USCA4 Appeal: 22-1147 Doc: 88 Filed: 11/13/2025 Pg: 1 of 12

PUBLISHED

UNITED STATES COURT OF APPEALS FOR THE FOURTH CIRCUIT

No. 22-1147

CESAR SOLIS-FLORES,

Petitioner,

v.

PAMELA JO BONDI, Attorney General,

Respondent.

On Remand from the Supreme Court of the United States. (S. Ct. No. 23-913)

Submitted: October 7, 2024 Decided: November 13, 2025

Before DIAZ, Chief Judge, and RUSHING and HEYTENS, Circuit Judges.

Petition for review denied by published opinion. Judge Rushing wrote the opinion, in which Chief Judge Diaz and Judge Heytens joined.
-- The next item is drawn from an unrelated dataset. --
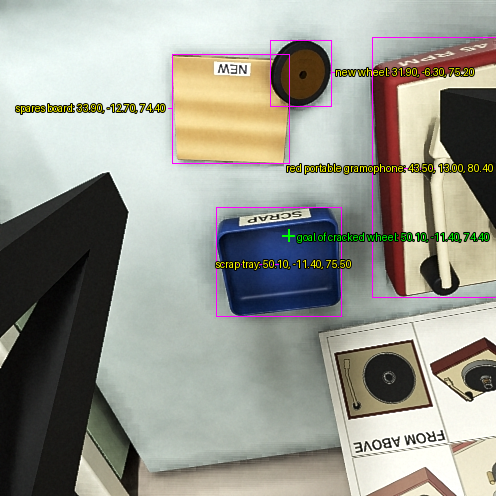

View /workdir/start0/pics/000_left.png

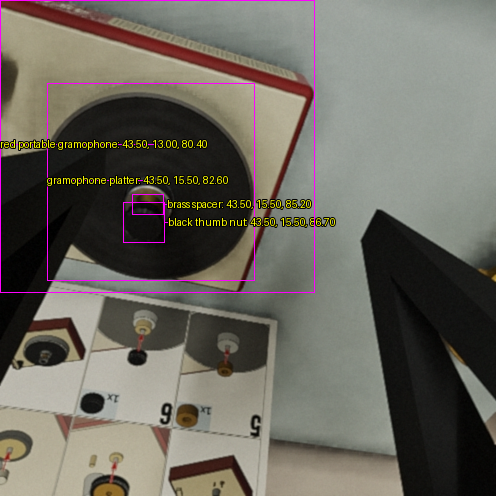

ON BRIEF: Benjamin R. Winograd, IMMIGRANT & REFUGEE APPELLATE CENTER, LLC, Alexandria, Virginia; Lisa T. Johnson-Firth, VANDERPOOL, FROSTICK & NISHANIAN, PC, Manassas, Virginia; Jeffrey L. Fisher, Menlo Park, California, Daniel Lautzenheiser, O’MELVENY & MEYERS LLP, Washington, D.C., for Petitioner. Brian M. Boynton, Principal Deputy Assistant Attorney General, Holly M. Smith, Assistant Director, David J. Schor, Senior Litigation Counsel, Lindsay Glauner, Senior Litigation Counsel, Sarah K. Pergolizzi, Senior Litigation Counsel, Rodolfo D. Saenz, Office of Immigration Litigation, Civil Division, UNITED STATES DEPARTMENT OF JUSTICE, Washington, D.C., for Respondent. USCA4 Appeal: 22-1147 Doc: 88 Filed: 11/13/2025 Pg: 2 of 12

RUSHING, Circuit Judge:

Cesar Solis-Flores, a native and citizen of Mexico, petitions for review of a final

order of removal entered by the Board of Immigration Appeals. The Board determined

that Solis-Flores was ineligible for cancellation of removal because his prior conviction for

receipt of stolen property was a crime involving moral turpitude. In a published opinion,

we agreed and so denied the petition for review in part. 1 Solis-Flores v. Garland, 82 F.4th

264 (4th Cir. 2023), vacated, 144 S. Ct. 2709 (2024). In reaching that decision, we deferred

to the Board’s reasonable determination regarding what type of conduct involves moral

turpitude, applying Chevron, U.S.A., Inc. v. Natural Resources Defense Council, Inc., 467

U.S. 837 (1984).

After we issued our prior opinion, the Supreme Court of the United States overruled

Chevron in Loper Bright Enterprises v. Raimondo, 144 S. Ct. 2244 (2024). The Court then

vacated our decision in this case and remanded for reconsideration in light of Loper Bright.

Upon reconsideration, and after reviewing the parties’ supplemental briefs, we conclude

that Loper Bright changes the analysis but does not alter the result here. Without applying

Chevron deference, we again conclude that Solis-Flores’s conviction for receipt of stolen

property was a crime involving moral turpitude. Accordingly, we deny his petition.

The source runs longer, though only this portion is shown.